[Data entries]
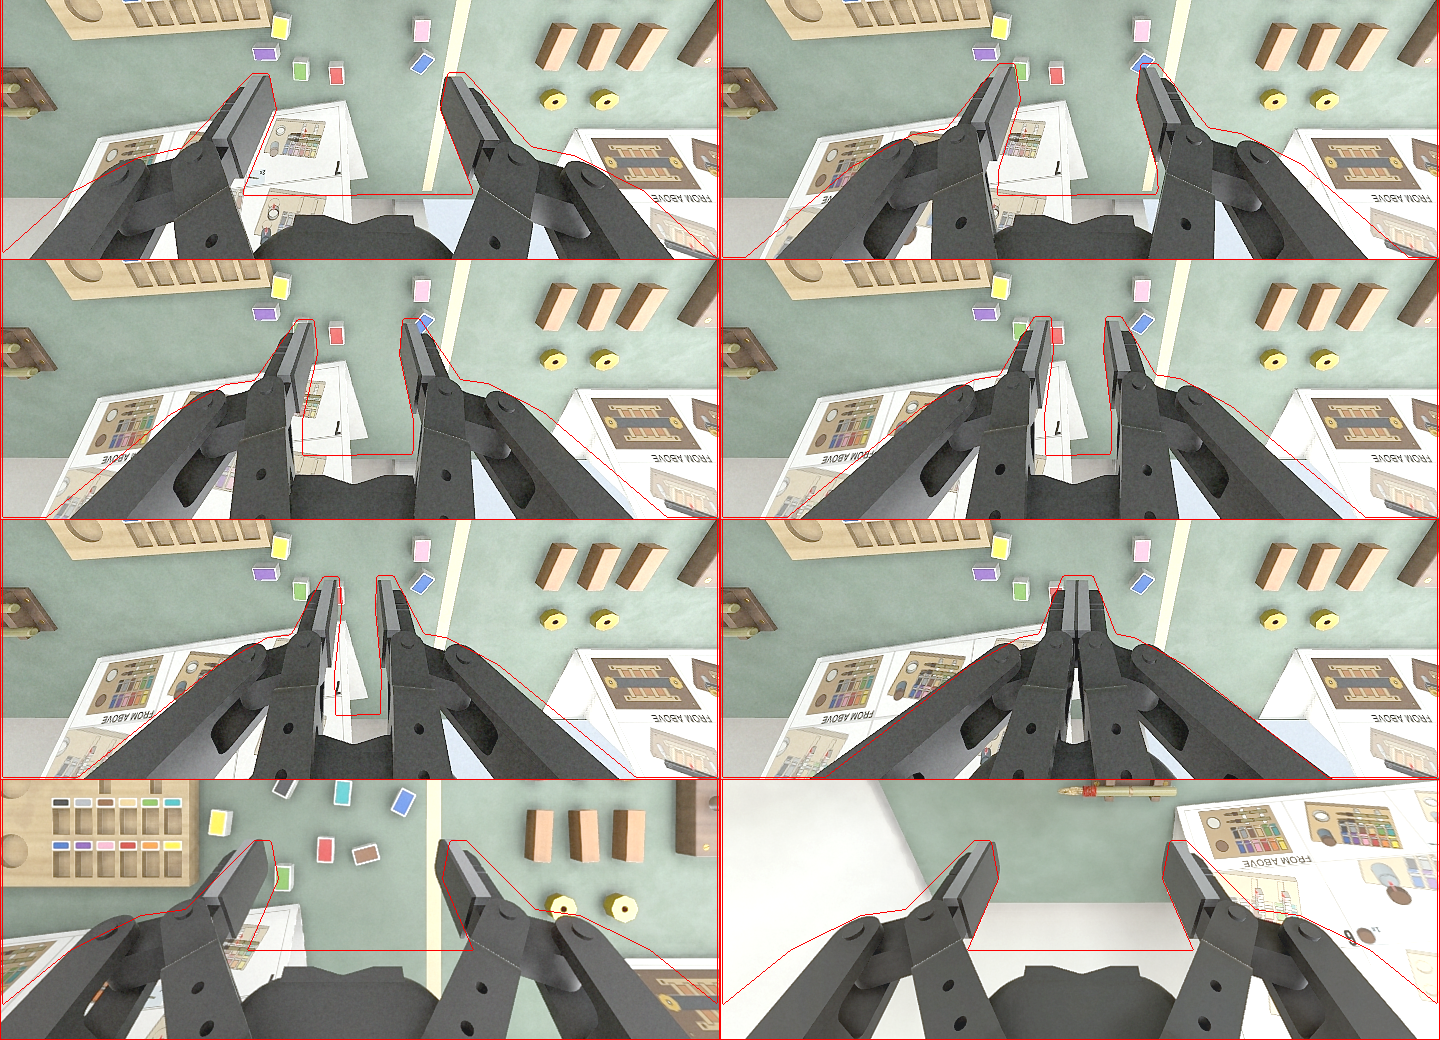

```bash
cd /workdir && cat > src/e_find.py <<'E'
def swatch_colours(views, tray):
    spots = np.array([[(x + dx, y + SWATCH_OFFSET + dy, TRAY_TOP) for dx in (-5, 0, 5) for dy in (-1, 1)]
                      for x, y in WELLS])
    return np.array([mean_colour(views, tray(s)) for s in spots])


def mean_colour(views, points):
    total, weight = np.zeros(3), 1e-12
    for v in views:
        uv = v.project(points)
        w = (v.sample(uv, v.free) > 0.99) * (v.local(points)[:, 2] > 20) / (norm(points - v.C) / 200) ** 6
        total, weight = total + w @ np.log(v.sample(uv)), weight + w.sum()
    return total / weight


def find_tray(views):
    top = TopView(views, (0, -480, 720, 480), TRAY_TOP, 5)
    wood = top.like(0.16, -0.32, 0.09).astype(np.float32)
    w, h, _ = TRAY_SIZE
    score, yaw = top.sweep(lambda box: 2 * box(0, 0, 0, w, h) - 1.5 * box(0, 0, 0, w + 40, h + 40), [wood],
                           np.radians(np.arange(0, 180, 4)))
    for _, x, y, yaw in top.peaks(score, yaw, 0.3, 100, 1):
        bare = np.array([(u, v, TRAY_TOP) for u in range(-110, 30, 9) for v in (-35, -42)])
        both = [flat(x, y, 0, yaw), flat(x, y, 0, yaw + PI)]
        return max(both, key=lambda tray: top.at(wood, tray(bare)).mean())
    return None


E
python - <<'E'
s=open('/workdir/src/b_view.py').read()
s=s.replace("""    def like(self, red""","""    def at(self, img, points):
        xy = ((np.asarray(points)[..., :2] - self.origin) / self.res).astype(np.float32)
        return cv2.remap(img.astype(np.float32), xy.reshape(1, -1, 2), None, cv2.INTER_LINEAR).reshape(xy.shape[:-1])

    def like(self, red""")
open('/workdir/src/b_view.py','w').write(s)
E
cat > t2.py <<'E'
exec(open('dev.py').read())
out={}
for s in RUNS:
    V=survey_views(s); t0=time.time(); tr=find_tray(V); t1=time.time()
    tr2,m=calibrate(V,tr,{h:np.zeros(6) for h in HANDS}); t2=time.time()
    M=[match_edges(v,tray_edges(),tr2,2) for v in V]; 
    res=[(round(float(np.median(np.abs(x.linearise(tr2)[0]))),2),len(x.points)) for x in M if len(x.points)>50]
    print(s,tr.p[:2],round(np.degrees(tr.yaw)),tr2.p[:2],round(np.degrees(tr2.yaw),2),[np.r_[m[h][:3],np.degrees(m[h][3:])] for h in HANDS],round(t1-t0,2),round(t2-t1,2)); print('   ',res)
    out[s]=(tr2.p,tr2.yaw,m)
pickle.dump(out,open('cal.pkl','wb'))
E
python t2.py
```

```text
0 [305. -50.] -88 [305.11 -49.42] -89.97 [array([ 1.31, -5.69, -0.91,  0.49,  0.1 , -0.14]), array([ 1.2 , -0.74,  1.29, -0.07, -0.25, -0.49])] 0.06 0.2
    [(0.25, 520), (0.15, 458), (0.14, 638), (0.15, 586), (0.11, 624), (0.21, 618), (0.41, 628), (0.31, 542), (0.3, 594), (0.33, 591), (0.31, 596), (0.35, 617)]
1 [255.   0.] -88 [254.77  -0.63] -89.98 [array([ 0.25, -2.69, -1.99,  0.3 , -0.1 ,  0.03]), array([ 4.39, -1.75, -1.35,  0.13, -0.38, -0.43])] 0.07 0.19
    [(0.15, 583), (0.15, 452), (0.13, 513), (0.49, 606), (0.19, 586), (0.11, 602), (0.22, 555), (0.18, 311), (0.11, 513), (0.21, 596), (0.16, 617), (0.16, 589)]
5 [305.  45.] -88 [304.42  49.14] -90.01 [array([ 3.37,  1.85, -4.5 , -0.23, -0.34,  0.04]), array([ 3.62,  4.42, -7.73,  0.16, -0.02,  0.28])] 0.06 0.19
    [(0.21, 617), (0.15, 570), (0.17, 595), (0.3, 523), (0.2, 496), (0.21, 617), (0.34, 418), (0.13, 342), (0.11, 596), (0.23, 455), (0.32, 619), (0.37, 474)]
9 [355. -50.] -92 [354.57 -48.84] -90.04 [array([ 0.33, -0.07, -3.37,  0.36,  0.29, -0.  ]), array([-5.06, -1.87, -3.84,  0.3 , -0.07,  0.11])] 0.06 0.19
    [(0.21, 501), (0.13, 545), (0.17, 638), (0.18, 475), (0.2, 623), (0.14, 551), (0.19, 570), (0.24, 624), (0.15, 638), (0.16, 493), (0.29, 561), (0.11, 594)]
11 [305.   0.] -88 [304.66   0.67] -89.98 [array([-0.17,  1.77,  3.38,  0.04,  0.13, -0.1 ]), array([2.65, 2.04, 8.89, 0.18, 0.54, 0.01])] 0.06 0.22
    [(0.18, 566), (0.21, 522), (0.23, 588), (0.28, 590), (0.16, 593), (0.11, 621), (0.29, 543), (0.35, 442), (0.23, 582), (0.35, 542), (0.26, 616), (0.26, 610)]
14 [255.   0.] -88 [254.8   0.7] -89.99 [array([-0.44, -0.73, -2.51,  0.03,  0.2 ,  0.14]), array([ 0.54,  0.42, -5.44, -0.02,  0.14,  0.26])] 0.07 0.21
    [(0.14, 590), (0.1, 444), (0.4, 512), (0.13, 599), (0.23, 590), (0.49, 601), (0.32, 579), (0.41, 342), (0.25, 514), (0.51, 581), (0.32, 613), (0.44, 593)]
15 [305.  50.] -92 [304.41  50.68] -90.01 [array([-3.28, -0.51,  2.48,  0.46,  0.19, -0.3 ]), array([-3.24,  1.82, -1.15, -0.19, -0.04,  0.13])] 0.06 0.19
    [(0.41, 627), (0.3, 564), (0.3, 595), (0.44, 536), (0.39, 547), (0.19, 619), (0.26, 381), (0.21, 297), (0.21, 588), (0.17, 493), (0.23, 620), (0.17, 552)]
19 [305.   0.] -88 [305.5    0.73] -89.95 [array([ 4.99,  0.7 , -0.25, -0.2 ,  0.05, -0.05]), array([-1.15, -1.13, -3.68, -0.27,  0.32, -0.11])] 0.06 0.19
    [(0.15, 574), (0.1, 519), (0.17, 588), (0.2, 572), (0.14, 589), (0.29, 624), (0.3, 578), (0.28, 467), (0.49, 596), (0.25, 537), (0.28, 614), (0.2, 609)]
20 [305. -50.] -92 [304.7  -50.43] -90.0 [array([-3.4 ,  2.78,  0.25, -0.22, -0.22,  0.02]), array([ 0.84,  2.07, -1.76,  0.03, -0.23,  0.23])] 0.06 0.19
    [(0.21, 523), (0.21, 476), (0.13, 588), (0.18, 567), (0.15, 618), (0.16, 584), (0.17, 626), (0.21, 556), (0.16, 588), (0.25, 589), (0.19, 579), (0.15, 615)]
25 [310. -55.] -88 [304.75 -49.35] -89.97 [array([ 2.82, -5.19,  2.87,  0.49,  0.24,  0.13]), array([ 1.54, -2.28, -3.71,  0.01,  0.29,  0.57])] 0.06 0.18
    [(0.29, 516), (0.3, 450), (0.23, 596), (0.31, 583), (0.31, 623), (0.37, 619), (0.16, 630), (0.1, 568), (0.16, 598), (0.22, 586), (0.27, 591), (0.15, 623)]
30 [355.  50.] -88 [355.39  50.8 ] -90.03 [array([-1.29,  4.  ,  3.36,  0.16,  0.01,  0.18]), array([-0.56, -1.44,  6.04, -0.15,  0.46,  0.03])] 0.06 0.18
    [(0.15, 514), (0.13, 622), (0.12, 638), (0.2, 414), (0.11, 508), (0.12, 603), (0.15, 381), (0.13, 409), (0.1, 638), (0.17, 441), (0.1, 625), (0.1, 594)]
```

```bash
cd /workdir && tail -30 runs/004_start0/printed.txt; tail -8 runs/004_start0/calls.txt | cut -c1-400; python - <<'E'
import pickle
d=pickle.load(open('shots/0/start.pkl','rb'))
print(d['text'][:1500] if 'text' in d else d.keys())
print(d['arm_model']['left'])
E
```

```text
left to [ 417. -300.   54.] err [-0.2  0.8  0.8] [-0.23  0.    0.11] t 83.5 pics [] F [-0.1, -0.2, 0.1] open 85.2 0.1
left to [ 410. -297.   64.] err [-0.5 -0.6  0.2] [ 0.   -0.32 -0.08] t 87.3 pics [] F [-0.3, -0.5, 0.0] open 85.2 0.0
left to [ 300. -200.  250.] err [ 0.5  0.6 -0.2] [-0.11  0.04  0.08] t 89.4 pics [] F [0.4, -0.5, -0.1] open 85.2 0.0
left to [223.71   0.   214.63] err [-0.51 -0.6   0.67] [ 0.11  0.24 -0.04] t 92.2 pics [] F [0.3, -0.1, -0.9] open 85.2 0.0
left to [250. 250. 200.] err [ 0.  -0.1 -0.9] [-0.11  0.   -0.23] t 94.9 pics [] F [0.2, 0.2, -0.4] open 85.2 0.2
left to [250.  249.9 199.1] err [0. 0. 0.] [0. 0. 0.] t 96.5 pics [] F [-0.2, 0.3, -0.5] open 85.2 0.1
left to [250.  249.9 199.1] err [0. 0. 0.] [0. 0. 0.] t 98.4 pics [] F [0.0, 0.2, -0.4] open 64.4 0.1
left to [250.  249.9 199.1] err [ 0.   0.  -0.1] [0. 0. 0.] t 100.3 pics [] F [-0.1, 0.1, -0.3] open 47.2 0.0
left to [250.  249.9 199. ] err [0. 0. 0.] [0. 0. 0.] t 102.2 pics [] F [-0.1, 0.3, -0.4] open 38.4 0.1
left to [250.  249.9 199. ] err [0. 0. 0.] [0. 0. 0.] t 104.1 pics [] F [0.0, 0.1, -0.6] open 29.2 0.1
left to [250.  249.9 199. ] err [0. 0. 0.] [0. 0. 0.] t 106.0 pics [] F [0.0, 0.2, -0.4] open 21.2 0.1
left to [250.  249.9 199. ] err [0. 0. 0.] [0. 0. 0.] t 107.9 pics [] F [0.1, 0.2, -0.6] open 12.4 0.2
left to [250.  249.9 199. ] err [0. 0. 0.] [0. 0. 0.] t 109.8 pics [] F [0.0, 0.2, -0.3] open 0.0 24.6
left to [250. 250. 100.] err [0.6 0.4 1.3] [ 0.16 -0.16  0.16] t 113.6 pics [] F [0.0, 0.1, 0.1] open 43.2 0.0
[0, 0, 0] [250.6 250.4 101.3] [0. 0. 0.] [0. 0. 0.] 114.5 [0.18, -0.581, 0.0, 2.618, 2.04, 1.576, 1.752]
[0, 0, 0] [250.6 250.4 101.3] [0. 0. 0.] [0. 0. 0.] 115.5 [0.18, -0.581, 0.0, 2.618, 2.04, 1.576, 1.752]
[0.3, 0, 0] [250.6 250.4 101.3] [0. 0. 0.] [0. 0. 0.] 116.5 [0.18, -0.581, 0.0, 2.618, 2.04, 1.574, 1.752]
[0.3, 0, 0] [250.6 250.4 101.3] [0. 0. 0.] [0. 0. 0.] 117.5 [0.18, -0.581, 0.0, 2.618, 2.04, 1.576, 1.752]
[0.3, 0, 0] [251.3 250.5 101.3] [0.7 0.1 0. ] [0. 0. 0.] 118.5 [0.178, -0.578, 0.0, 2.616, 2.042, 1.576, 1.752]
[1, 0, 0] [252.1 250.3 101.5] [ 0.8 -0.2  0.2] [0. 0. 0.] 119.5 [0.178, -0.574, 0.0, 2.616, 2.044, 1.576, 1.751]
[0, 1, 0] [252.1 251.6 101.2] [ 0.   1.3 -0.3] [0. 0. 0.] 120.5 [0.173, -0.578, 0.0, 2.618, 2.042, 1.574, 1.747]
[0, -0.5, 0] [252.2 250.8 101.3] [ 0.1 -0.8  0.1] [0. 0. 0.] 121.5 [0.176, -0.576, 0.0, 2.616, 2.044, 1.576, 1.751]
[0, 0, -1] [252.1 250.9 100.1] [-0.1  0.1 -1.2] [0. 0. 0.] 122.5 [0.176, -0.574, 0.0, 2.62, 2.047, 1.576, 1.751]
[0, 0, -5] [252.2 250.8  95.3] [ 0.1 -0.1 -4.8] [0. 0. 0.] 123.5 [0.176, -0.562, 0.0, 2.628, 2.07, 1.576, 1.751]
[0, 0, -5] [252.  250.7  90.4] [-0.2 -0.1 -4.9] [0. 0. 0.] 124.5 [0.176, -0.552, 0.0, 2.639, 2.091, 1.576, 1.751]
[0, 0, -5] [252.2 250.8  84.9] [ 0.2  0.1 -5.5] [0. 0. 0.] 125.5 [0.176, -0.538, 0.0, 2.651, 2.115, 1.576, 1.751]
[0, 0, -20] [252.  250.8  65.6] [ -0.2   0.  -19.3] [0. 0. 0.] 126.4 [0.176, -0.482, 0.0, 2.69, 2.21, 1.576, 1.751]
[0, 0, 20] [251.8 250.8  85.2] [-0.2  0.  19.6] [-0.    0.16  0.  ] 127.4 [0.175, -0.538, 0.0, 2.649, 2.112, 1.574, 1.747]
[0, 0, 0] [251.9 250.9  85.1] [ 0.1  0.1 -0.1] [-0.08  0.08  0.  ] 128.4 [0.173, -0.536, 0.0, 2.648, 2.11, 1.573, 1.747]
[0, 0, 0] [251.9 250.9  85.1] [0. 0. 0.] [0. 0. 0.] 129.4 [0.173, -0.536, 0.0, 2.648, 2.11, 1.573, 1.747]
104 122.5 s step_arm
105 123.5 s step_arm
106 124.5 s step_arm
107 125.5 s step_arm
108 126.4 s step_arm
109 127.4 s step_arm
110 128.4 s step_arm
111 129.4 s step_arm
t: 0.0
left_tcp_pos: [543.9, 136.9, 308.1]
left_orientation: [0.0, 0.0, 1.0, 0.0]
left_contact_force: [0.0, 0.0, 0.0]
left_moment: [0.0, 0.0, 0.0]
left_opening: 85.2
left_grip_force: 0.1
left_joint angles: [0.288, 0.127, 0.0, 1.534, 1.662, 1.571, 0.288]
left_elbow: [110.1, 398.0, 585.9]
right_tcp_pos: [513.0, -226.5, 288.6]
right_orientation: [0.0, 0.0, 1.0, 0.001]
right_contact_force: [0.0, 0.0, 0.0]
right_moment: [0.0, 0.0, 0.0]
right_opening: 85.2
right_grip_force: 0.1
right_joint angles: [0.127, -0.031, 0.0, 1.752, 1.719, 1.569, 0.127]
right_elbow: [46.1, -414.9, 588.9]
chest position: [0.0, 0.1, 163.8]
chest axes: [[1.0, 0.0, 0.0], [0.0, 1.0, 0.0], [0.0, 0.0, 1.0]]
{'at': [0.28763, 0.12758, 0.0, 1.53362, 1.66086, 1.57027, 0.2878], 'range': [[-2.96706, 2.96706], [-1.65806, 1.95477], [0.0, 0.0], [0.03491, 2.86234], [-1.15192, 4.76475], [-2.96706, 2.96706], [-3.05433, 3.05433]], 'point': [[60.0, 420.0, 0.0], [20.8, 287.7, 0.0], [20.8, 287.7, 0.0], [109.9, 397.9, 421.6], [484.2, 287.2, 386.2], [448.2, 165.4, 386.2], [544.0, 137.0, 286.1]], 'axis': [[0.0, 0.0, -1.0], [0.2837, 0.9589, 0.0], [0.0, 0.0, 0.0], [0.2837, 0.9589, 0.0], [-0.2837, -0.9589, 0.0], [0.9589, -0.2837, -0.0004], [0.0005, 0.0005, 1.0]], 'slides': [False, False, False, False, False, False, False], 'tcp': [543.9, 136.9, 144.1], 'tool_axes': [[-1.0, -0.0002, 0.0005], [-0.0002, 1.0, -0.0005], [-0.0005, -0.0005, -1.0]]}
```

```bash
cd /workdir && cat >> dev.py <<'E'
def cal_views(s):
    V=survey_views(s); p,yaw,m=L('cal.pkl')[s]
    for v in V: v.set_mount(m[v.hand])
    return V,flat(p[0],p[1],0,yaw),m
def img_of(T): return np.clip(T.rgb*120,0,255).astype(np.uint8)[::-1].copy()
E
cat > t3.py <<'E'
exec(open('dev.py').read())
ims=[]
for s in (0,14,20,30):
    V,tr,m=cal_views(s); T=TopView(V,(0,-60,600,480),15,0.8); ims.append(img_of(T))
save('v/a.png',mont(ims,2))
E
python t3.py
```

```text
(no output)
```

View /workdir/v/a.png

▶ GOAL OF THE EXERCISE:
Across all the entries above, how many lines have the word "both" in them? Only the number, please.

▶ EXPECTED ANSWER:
2